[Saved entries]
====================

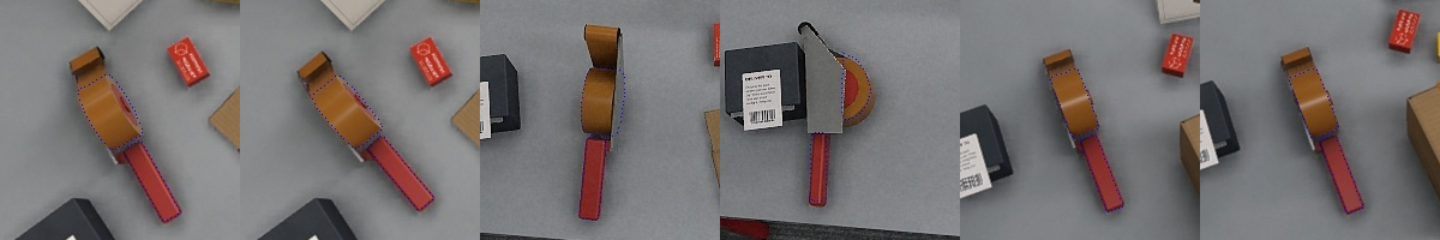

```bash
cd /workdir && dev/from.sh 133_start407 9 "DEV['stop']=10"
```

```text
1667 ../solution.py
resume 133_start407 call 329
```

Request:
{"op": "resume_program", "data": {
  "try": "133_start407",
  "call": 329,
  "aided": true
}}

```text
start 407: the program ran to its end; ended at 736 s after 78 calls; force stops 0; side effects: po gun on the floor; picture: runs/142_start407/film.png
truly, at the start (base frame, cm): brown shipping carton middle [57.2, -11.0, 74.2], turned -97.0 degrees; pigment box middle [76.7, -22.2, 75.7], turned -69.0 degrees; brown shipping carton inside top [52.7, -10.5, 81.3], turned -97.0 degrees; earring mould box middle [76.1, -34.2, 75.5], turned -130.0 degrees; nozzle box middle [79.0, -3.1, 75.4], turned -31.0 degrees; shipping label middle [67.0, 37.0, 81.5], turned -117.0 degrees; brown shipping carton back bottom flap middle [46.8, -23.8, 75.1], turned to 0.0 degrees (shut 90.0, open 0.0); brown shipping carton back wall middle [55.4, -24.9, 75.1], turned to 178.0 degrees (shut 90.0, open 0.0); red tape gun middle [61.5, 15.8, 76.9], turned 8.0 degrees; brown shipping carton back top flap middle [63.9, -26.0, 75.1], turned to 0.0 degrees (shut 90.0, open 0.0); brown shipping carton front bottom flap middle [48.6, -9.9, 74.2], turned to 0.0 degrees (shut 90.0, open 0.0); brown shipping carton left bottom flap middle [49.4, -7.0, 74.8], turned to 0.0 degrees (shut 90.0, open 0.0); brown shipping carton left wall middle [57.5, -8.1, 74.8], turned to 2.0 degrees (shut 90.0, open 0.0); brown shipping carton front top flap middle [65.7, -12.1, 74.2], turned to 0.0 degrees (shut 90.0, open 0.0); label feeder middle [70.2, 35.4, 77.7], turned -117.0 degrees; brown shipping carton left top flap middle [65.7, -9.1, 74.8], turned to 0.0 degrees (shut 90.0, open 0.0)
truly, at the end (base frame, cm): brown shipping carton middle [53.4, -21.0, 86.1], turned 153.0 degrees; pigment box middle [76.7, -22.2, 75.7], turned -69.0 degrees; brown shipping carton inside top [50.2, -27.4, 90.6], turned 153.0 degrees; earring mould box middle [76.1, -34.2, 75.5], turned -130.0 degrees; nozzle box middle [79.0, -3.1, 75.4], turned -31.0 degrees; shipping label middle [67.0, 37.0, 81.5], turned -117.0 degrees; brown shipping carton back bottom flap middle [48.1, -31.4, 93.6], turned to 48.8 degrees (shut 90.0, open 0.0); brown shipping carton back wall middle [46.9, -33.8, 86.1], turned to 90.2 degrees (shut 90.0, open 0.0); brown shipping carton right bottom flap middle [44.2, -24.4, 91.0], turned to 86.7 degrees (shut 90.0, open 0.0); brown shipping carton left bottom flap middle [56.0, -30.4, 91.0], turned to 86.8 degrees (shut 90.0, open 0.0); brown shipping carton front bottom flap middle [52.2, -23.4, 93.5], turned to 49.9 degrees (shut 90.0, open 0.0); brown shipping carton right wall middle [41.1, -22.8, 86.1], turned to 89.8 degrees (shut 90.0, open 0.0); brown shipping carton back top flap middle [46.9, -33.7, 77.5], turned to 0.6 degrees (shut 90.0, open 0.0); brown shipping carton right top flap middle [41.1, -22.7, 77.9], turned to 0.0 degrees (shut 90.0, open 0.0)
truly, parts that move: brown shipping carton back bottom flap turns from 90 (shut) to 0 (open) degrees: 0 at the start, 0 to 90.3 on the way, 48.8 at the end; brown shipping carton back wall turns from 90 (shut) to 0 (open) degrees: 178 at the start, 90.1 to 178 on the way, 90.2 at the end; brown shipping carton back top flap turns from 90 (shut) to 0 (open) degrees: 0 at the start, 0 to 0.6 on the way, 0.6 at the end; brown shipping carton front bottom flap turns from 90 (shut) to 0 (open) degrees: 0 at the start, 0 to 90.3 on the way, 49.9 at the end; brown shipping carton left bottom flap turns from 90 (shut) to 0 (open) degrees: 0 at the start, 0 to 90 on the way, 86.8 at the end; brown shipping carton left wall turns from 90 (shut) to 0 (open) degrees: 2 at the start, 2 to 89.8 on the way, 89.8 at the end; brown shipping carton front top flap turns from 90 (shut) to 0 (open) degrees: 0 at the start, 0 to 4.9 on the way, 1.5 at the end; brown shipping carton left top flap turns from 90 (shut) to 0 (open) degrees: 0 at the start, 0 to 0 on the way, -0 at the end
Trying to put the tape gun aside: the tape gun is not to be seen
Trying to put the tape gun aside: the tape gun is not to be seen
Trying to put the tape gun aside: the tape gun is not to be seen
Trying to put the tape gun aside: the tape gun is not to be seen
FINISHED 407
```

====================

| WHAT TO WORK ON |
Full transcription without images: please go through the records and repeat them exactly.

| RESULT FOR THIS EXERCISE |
```bash
cd /workdir && dev/from.sh 133_start407 9 "DEV['stop']=10"
```

```text
1667 ../solution.py
resume 133_start407 call 329
```

Request:
{"op": "resume_program", "data": {
  "try": "133_start407",
  "call": 329,
  "aided": true
}}

```text
start 407: the program ran to its end; ended at 736 s after 78 calls; force stops 0; side effects: po gun on the floor; picture: runs/142_start407/film.png
truly, at the start (base frame, cm): brown shipping carton middle [57.2, -11.0, 74.2], turned -97.0 degrees; pigment box middle [76.7, -22.2, 75.7], turned -69.0 degrees; brown shipping carton inside top [52.7, -10.5, 81.3], turned -97.0 degrees; earring mould box middle [76.1, -34.2, 75.5], turned -130.0 degrees; nozzle box middle [79.0, -3.1, 75.4], turned -31.0 degrees; shipping label middle [67.0, 37.0, 81.5], turned -117.0 degrees; brown shipping carton back bottom flap middle [46.8, -23.8, 75.1], turned to 0.0 degrees (shut 90.0, open 0.0); brown shipping carton back wall middle [55.4, -24.9, 75.1], turned to 178.0 degrees (shut 90.0, open 0.0); red tape gun middle [61.5, 15.8, 76.9], turned 8.0 degrees; brown shipping carton back top flap middle [63.9, -26.0, 75.1], turned to 0.0 degrees (shut 90.0, open 0.0); brown shipping carton front bottom flap middle [48.6, -9.9, 74.2], turned to 0.0 degrees (shut 90.0, open 0.0); brown shipping carton left bottom flap middle [49.4, -7.0, 74.8], turned to 0.0 degrees (shut 90.0, open 0.0); brown shipping carton left wall middle [57.5, -8.1, 74.8], turned to 2.0 degrees (shut 90.0, open 0.0); brown shipping carton front top flap middle [65.7, -12.1, 74.2], turned to 0.0 degrees (shut 90.0, open 0.0); label feeder middle [70.2, 35.4, 77.7], turned -117.0 degrees; brown shipping carton left top flap middle [65.7, -9.1, 74.8], turned to 0.0 degrees (shut 90.0, open 0.0)
truly, at the end (base frame, cm): brown shipping carton middle [53.4, -21.0, 86.1], turned 153.0 degrees; pigment box middle [76.7, -22.2, 75.7], turned -69.0 degrees; brown shipping carton inside top [50.2, -27.4, 90.6], turned 153.0 degrees; earring mould box middle [76.1, -34.2, 75.5], turned -130.0 degrees; nozzle box middle [79.0, -3.1, 75.4], turned -31.0 degrees; shipping label middle [67.0, 37.0, 81.5], turned -117.0 degrees; brown shipping carton back bottom flap middle [48.1, -31.4, 93.6], turned to 48.8 degrees (shut 90.0, open 0.0); brown shipping carton back wall middle [46.9, -33.8, 86.1], turned to 90.2 degrees (shut 90.0, open 0.0); brown shipping carton right bottom flap middle [44.2, -24.4, 91.0], turned to 86.7 degrees (shut 90.0, open 0.0); brown shipping carton left bottom flap middle [56.0, -30.4, 91.0], turned to 86.8 degrees (shut 90.0, open 0.0); brown shipping carton front bottom flap middle [52.2, -23.4, 93.5], turned to 49.9 degrees (shut 90.0, open 0.0); brown shipping carton right wall middle [41.1, -22.8, 86.1], turned to 89.8 degrees (shut 90.0, open 0.0); brown shipping carton back top flap middle [46.9, -33.7, 77.5], turned to 0.6 degrees (shut 90.0, open 0.0); brown shipping carton right top flap middle [41.1, -22.7, 77.9], turned to 0.0 degrees (shut 90.0, open 0.0)
truly, parts that move: brown shipping carton back bottom flap turns from 90 (shut) to 0 (open) degrees: 0 at the start, 0 to 90.3 on the way, 48.8 at the end; brown shipping carton back wall turns from 90 (shut) to 0 (open) degrees: 178 at the start, 90.1 to 178 on the way, 90.2 at the end; brown shipping carton back top flap turns from 90 (shut) to 0 (open) degrees: 0 at the start, 0 to 0.6 on the way, 0.6 at the end; brown shipping carton front bottom flap turns from 90 (shut) to 0 (open) degrees: 0 at the start, 0 to 90.3 on the way, 49.9 at the end; brown shipping carton left bottom flap turns from 90 (shut) to 0 (open) degrees: 0 at the start, 0 to 90 on the way, 86.8 at the end; brown shipping carton left wall turns from 90 (shut) to 0 (open) degrees: 2 at the start, 2 to 89.8 on the way, 89.8 at the end; brown shipping carton front top flap turns from 90 (shut) to 0 (open) degrees: 0 at the start, 0 to 4.9 on the way, 1.5 at the end; brown shipping carton left top flap turns from 90 (shut) to 0 (open) degrees: 0 at the start, 0 to 0 on the way, -0 at the end
Trying to put the tape gun aside: the tape gun is not to be seen
Trying to put the tape gun aside: the tape gun is not to be seen
Trying to put the tape gun aside: the tape gun is not to be seen
Trying to put the tape gun aside: the tape gun is not to be seen
FINISHED 407
```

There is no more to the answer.